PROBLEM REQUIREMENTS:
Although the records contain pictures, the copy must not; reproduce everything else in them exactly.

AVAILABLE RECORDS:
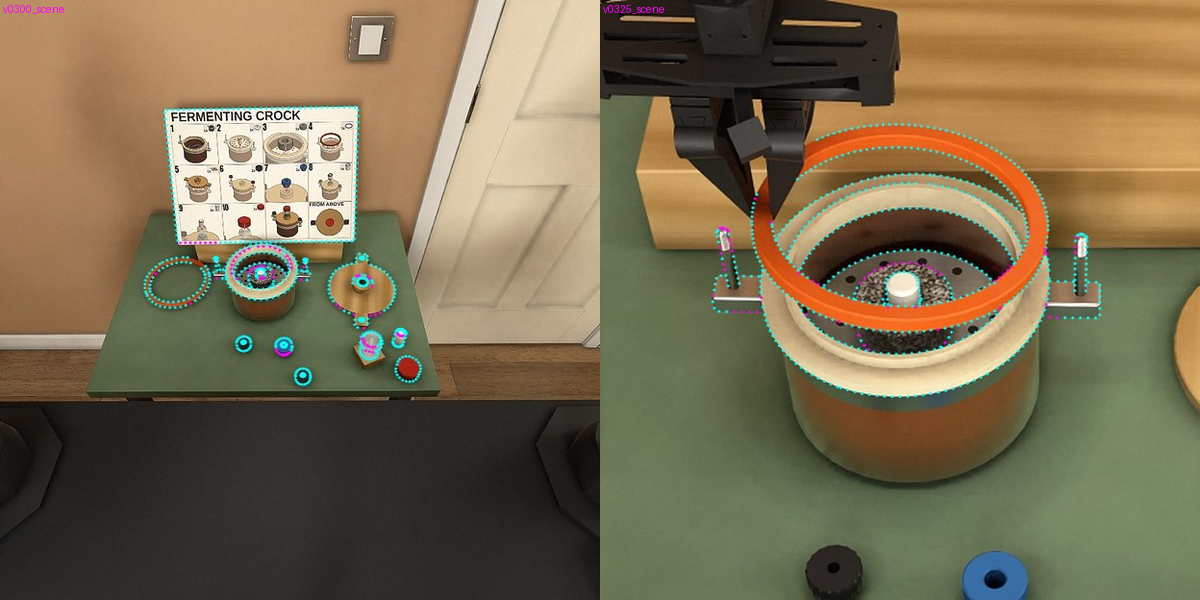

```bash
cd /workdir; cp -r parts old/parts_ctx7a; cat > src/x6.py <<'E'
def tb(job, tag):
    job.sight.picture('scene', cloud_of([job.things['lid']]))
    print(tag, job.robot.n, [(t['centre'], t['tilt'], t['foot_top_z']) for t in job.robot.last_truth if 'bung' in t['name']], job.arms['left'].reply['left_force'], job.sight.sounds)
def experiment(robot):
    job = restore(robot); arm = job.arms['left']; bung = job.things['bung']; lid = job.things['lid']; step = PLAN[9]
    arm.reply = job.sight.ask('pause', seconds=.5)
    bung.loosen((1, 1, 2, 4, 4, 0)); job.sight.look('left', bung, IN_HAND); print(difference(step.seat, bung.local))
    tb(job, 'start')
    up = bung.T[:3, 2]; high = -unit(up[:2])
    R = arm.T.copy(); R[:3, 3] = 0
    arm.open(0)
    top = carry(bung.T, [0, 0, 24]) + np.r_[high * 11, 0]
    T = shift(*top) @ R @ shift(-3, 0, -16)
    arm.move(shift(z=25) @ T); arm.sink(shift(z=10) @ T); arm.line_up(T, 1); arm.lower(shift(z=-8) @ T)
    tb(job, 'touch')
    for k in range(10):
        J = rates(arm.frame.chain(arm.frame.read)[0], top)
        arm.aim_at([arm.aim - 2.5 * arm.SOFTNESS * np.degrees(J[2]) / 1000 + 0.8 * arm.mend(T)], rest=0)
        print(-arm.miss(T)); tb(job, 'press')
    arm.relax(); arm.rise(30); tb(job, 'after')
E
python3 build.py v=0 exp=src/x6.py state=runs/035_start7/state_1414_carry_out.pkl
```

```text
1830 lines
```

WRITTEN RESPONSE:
```bash
cd /workdir; cp -r parts old/parts_ctx7a; cat > src/x6.py <<'E'
def tb(job, tag):
    job.sight.picture('scene', cloud_of([job.things['lid']]))
    print(tag, job.robot.n, [(t['centre'], t['tilt'], t['foot_top_z']) for t in job.robot.last_truth if 'bung' in t['name']], job.arms['left'].reply['left_force'], job.sight.sounds)
def experiment(robot):
    job = restore(robot); arm = job.arms['left']; bung = job.things['bung']; lid = job.things['lid']; step = PLAN[9]
    arm.reply = job.sight.ask('pause', seconds=.5)
    bung.loosen((1, 1, 2, 4, 4, 0)); job.sight.look('left', bung, IN_HAND); print(difference(step.seat, bung.local))
    tb(job, 'start')
    up = bung.T[:3, 2]; high = -unit(up[:2])
    R = arm.T.copy(); R[:3, 3] = 0
    arm.open(0)
    top = carry(bung.T, [0, 0, 24]) + np.r_[high * 11, 0]
    T = shift(*top) @ R @ shift(-3, 0, -16)
    arm.move(shift(z=25) @ T); arm.sink(shift(z=10) @ T); arm.line_up(T, 1); arm.lower(shift(z=-8) @ T)
    tb(job, 'touch')
    for k in range(10):
        J = rates(arm.frame.chain(arm.frame.read)[0], top)
        arm.aim_at([arm.aim - 2.5 * arm.SOFTNESS * np.degrees(J[2]) / 1000 + 0.8 * arm.mend(T)], rest=0)
        print(-arm.miss(T)); tb(job, 'press')
    arm.relax(); arm.rise(30); tb(job, 'after')
E
python3 build.py v=0 exp=src/x6.py state=runs/035_start7/state_1414_carry_out.pkl
```

```text
1830 lines
```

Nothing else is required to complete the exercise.